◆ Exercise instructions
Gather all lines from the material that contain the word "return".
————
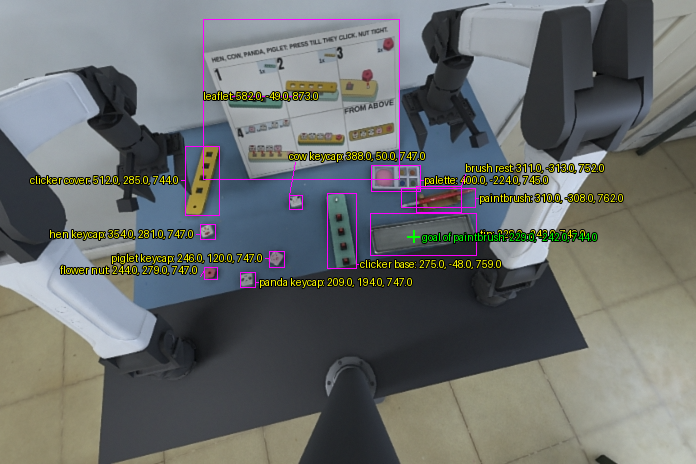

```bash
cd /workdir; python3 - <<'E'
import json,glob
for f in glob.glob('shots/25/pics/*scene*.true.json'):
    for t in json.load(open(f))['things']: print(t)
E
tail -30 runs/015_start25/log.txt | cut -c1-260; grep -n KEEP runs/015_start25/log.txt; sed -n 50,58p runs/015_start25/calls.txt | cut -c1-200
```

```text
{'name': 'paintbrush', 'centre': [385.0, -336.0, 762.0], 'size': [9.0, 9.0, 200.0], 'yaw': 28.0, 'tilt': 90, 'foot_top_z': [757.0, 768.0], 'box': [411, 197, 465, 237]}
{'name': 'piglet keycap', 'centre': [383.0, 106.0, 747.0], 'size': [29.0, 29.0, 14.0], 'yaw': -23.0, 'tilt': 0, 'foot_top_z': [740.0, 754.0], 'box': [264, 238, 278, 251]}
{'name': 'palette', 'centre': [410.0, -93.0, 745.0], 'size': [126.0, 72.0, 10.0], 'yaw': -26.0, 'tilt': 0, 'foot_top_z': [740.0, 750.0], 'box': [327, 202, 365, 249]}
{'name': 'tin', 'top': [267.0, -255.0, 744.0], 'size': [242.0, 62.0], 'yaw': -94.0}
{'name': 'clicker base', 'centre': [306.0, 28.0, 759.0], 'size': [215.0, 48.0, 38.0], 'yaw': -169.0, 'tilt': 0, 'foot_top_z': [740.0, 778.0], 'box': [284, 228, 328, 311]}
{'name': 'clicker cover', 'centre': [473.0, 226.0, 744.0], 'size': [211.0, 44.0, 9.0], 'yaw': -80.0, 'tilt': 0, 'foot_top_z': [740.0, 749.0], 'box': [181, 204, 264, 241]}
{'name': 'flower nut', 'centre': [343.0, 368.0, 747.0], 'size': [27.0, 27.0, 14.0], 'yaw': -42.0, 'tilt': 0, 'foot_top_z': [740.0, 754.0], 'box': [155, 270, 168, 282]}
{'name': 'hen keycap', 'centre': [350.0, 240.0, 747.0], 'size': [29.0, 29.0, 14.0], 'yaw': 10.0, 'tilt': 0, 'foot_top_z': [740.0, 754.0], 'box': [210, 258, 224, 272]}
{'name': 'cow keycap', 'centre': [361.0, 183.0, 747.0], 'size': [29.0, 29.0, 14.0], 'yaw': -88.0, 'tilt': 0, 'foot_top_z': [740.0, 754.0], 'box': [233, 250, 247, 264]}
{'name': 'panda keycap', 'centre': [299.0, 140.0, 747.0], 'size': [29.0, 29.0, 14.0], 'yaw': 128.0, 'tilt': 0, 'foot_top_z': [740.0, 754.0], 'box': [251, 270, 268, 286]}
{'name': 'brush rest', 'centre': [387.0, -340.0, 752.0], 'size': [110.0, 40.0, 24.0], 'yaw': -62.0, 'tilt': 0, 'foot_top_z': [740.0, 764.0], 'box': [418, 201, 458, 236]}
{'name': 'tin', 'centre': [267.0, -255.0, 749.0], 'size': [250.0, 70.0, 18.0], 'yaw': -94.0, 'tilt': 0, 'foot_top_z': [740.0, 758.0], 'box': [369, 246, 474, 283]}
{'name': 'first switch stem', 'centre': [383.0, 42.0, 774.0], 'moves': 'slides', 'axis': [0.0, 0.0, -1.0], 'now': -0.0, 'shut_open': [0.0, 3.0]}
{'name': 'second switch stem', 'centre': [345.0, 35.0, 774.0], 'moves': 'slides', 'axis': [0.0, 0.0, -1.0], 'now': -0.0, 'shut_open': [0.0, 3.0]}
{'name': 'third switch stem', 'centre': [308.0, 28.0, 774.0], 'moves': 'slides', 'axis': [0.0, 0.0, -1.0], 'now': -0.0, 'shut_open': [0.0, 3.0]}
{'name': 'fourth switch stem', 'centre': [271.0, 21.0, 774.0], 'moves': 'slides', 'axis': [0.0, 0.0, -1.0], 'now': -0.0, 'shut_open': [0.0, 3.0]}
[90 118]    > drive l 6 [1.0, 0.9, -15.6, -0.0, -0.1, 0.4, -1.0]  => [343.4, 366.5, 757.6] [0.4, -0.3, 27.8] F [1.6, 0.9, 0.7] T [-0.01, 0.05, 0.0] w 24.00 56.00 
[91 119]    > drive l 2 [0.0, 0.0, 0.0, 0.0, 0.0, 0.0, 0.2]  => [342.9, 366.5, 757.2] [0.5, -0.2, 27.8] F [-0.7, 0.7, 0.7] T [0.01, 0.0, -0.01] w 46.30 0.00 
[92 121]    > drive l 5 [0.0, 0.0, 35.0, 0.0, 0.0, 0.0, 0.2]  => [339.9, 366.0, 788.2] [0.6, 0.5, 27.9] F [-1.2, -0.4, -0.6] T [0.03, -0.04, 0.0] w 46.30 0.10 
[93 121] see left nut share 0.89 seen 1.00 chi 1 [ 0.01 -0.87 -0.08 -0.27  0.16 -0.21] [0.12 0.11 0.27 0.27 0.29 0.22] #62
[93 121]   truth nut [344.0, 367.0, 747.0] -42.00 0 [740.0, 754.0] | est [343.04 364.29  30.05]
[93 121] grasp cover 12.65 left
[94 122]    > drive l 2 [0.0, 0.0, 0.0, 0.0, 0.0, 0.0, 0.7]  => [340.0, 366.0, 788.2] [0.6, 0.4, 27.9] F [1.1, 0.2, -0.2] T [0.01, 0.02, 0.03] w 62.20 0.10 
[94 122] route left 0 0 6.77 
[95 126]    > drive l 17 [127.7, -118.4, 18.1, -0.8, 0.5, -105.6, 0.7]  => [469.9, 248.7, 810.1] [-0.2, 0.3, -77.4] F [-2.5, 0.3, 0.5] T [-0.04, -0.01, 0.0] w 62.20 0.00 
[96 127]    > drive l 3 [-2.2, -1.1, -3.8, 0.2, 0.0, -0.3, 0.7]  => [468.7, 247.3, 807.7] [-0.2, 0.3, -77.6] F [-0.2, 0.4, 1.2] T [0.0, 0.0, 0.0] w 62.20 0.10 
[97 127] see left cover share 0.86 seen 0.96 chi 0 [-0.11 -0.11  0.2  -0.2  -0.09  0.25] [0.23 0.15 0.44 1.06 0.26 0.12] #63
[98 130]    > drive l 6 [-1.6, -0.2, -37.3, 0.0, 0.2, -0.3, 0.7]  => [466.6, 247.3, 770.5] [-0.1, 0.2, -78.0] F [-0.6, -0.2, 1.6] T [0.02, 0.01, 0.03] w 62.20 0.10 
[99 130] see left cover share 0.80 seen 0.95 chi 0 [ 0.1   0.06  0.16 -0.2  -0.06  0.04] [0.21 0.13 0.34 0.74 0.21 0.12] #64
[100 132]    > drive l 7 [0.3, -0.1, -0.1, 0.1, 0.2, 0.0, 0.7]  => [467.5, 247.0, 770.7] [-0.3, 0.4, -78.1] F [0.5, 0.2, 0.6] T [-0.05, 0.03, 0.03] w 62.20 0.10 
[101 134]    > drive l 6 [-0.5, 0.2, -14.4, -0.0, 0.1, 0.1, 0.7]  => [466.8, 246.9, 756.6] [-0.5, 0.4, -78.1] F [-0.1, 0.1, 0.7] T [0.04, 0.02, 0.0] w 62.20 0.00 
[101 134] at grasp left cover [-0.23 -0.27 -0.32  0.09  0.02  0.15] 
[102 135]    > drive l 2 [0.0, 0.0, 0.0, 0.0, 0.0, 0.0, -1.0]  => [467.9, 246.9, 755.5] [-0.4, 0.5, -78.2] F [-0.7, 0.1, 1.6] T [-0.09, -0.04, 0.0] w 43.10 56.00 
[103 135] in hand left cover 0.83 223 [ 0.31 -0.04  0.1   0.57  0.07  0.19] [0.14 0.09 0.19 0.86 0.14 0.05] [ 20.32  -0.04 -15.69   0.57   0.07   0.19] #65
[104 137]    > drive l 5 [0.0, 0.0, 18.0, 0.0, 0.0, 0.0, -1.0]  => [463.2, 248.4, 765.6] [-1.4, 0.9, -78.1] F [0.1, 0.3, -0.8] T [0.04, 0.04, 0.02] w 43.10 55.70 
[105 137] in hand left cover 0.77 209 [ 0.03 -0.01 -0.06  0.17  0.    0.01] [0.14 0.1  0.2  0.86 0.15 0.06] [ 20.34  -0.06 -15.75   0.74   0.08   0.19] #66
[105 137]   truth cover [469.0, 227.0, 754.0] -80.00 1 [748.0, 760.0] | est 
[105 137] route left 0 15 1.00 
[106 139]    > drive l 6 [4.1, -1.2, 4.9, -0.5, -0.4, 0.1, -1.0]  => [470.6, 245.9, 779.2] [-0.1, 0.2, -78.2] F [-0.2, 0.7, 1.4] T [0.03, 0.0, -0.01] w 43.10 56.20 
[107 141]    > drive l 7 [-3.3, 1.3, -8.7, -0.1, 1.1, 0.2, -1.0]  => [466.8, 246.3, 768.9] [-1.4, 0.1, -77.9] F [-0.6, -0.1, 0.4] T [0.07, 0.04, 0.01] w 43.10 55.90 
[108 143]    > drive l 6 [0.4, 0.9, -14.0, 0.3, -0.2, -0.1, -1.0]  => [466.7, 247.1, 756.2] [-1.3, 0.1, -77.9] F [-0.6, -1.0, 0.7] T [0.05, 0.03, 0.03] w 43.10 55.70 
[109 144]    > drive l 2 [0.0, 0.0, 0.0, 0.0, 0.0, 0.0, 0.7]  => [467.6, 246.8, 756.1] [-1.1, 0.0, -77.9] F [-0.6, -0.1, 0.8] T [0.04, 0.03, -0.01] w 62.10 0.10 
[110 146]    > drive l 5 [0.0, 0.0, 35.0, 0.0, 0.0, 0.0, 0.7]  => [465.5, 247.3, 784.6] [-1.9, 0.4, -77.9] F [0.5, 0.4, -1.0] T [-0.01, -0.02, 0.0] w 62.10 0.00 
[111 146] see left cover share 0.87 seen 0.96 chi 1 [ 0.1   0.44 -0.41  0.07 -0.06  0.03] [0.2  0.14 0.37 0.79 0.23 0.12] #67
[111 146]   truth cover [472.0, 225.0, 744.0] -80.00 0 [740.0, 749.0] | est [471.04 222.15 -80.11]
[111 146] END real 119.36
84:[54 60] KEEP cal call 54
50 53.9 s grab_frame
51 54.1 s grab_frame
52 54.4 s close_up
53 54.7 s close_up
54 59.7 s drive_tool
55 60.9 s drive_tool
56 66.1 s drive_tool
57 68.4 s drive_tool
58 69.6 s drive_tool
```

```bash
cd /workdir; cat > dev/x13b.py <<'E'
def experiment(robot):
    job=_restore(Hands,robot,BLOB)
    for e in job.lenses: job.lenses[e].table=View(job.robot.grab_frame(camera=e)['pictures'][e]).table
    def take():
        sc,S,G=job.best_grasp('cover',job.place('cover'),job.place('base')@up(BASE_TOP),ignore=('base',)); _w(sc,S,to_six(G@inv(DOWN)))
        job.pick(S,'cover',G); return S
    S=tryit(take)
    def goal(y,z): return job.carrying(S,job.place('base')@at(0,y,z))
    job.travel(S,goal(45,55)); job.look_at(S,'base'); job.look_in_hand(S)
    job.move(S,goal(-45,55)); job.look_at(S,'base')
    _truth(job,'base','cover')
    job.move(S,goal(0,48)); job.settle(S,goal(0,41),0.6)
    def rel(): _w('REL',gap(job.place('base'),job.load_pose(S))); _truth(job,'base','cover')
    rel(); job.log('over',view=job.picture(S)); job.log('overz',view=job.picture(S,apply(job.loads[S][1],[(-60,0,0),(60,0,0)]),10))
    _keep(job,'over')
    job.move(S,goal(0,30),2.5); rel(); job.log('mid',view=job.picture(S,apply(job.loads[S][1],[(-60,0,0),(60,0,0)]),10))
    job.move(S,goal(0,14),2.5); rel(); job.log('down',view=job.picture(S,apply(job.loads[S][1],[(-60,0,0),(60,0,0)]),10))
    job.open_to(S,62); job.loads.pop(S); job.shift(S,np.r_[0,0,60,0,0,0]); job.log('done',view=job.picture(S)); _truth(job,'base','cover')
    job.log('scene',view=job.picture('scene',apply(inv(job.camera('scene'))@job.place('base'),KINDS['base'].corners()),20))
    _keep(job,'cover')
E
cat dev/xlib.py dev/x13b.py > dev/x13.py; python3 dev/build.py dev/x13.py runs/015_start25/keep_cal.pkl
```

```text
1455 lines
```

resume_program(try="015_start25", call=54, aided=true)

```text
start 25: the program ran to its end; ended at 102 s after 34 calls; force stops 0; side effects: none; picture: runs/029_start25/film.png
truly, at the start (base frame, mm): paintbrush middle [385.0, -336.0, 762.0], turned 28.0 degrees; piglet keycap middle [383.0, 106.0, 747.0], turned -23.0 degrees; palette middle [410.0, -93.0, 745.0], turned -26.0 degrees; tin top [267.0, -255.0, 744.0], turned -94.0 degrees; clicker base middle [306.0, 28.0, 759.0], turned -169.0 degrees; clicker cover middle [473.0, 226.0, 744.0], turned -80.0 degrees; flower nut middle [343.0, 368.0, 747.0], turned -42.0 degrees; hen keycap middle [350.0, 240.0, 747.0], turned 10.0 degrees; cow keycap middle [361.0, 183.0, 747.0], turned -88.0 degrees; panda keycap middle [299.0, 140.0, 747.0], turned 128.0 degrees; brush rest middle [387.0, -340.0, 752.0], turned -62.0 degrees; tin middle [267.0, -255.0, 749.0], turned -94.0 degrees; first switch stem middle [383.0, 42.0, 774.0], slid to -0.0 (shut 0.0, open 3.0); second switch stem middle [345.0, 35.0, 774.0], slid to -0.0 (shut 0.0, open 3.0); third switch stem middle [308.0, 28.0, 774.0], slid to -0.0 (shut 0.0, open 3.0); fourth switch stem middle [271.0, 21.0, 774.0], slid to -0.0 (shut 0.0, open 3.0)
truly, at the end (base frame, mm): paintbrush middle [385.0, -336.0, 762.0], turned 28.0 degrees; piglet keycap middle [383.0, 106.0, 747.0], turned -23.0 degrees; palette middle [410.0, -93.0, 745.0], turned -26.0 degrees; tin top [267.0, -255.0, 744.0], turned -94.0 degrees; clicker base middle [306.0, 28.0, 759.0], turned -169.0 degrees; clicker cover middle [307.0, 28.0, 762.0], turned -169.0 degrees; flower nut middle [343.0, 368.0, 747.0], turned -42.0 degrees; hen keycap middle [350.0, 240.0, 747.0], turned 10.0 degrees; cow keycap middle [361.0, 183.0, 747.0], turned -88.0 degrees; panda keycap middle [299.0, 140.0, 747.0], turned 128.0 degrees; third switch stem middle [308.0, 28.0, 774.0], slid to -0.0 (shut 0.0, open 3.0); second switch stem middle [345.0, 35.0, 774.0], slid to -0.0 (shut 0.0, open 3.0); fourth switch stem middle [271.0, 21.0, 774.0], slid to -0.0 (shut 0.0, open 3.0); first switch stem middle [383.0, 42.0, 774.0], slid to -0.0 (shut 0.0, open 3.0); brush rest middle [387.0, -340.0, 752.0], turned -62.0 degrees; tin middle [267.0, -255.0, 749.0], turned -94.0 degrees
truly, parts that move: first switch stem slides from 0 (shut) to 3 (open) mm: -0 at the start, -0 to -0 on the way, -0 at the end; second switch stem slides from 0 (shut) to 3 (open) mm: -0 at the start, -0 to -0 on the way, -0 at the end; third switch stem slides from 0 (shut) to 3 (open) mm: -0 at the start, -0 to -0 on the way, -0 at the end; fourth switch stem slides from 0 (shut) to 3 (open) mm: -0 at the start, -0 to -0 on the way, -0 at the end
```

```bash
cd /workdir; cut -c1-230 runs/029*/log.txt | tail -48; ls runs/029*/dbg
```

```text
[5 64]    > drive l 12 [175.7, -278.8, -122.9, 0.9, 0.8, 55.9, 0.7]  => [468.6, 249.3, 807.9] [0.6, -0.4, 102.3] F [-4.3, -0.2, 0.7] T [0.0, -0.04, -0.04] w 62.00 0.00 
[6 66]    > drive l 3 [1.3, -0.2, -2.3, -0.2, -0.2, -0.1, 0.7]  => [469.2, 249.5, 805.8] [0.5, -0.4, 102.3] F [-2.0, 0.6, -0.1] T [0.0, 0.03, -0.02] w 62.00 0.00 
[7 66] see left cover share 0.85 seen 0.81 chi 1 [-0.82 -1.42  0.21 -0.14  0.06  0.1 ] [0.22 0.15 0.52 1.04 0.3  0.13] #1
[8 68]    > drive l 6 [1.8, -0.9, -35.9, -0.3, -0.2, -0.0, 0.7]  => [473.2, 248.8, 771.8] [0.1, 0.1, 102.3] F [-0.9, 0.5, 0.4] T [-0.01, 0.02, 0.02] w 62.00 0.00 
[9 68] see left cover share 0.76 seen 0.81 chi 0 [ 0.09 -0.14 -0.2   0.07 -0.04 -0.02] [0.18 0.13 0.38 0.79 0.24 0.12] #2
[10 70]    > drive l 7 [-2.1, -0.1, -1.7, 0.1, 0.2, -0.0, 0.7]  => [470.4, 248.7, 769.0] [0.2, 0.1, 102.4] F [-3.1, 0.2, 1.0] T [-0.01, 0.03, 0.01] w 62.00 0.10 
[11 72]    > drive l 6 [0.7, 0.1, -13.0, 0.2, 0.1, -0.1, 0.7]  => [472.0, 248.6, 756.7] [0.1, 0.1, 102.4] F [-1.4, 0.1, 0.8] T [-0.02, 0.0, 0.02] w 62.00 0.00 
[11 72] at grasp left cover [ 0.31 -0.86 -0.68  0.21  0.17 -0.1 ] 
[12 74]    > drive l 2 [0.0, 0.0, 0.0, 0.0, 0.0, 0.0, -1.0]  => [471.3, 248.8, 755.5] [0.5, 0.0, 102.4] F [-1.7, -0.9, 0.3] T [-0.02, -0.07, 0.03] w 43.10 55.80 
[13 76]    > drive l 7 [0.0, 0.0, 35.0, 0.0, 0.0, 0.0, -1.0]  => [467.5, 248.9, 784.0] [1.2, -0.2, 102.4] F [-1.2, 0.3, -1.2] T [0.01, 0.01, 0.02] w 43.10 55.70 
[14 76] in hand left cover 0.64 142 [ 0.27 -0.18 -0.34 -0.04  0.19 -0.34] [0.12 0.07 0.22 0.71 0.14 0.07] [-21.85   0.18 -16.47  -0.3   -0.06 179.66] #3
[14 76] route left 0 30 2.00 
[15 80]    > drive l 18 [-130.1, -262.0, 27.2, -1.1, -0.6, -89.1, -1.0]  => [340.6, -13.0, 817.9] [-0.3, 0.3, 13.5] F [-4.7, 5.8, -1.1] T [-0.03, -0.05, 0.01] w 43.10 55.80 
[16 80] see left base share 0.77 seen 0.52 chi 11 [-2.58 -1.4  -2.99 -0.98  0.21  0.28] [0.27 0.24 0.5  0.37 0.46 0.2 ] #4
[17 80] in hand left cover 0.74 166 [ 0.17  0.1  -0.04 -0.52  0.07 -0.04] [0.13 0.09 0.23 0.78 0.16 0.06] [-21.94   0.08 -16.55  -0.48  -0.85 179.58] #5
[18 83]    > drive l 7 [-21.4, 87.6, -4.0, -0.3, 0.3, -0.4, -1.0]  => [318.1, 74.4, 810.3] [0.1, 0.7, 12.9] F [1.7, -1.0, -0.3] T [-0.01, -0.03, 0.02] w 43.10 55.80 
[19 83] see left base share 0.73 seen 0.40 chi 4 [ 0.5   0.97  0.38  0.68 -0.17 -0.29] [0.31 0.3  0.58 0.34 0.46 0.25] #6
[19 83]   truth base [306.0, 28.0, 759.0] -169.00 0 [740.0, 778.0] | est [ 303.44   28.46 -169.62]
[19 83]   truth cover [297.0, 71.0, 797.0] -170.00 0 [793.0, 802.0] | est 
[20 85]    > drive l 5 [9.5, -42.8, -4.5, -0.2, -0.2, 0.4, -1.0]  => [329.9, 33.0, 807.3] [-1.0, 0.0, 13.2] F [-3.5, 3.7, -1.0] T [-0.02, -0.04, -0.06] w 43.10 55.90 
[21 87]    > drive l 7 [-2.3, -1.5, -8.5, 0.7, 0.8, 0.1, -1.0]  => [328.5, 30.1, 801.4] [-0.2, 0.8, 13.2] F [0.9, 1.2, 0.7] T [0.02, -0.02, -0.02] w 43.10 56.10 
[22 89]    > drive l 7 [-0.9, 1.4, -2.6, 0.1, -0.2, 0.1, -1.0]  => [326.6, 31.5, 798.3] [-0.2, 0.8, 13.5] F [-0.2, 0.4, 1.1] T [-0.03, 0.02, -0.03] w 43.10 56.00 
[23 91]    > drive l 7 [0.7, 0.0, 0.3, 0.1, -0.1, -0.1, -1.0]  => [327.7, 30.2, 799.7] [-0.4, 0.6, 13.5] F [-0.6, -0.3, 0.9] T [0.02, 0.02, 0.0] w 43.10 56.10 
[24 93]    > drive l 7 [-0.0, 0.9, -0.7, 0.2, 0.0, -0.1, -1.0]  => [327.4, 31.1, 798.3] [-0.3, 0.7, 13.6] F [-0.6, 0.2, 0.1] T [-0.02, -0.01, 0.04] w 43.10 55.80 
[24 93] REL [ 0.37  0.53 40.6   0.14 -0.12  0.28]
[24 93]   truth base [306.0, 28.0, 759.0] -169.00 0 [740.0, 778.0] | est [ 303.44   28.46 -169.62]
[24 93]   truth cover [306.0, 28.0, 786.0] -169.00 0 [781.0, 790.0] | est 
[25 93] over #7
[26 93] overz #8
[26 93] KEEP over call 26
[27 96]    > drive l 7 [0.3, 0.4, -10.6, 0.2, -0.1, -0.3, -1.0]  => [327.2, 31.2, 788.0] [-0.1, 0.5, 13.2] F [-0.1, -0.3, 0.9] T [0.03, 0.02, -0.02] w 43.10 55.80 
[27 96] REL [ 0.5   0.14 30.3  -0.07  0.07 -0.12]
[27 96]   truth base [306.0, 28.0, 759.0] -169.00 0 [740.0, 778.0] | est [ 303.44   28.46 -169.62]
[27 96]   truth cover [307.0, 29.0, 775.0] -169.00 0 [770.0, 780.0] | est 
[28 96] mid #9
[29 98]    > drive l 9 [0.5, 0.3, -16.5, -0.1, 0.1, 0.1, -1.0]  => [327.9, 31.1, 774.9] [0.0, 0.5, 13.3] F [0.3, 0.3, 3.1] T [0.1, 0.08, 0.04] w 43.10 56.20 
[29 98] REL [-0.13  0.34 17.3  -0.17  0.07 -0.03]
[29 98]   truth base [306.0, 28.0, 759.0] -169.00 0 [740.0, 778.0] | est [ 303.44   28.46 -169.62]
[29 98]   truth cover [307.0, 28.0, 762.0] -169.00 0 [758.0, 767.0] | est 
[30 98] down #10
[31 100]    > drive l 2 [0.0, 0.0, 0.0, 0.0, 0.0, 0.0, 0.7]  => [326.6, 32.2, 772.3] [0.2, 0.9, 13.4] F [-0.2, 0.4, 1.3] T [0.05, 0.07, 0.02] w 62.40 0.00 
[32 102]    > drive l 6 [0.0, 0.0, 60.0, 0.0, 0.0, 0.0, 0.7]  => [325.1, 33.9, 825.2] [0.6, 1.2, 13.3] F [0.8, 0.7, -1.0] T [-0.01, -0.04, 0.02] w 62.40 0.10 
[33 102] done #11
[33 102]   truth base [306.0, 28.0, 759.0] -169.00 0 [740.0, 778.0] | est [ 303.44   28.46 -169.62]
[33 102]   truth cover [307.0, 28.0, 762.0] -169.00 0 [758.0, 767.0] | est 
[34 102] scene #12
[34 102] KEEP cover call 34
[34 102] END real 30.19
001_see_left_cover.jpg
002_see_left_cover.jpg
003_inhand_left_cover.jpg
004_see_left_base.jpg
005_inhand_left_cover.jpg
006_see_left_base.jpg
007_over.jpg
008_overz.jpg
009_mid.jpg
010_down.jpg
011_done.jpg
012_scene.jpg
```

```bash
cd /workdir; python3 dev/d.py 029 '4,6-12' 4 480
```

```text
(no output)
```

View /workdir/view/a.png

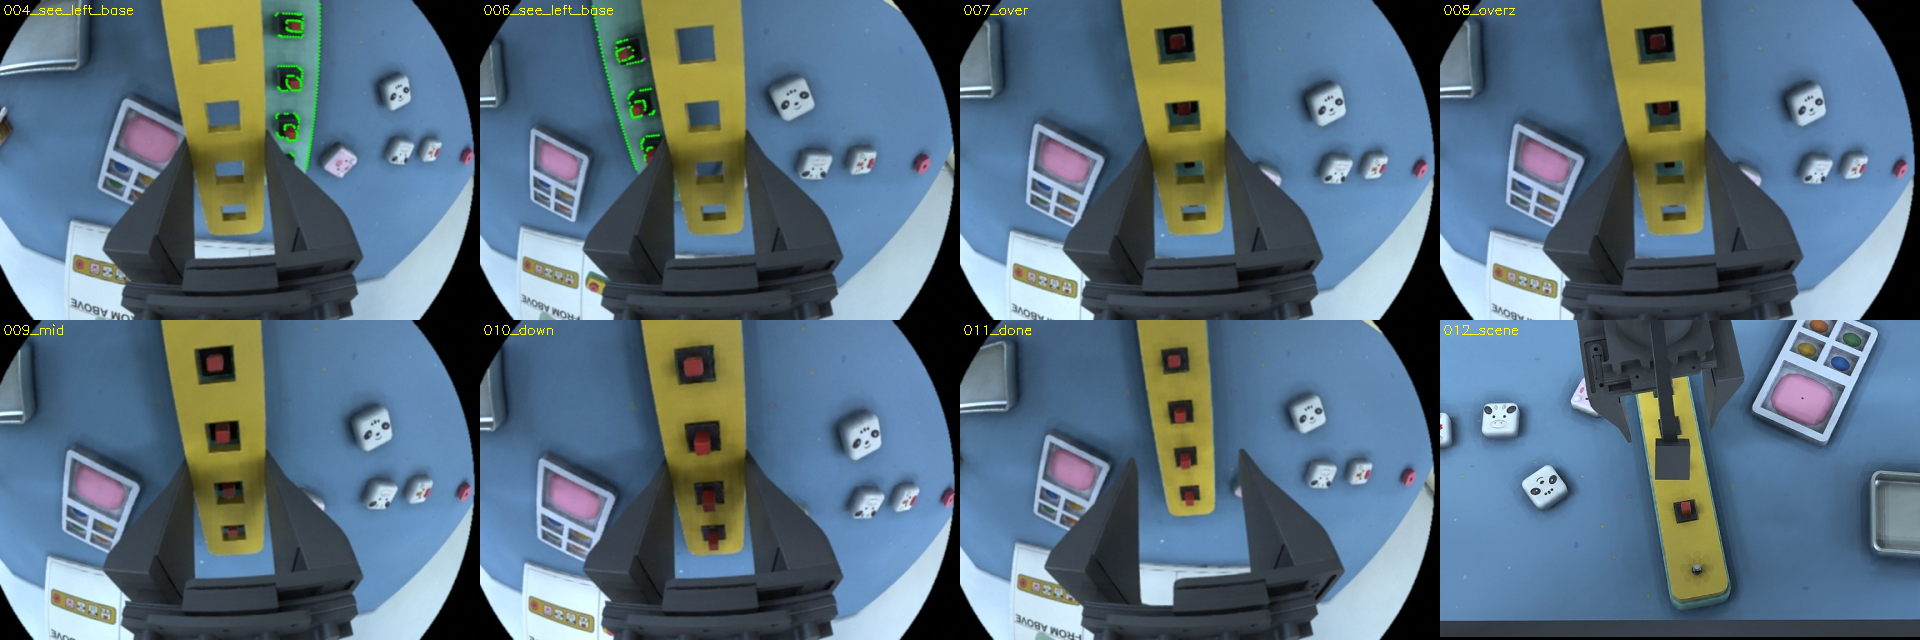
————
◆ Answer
        job.pick(S,'cover',G); return S
    def goal(y,z): return job.carrying(S,job.place('base')@at(0,y,z))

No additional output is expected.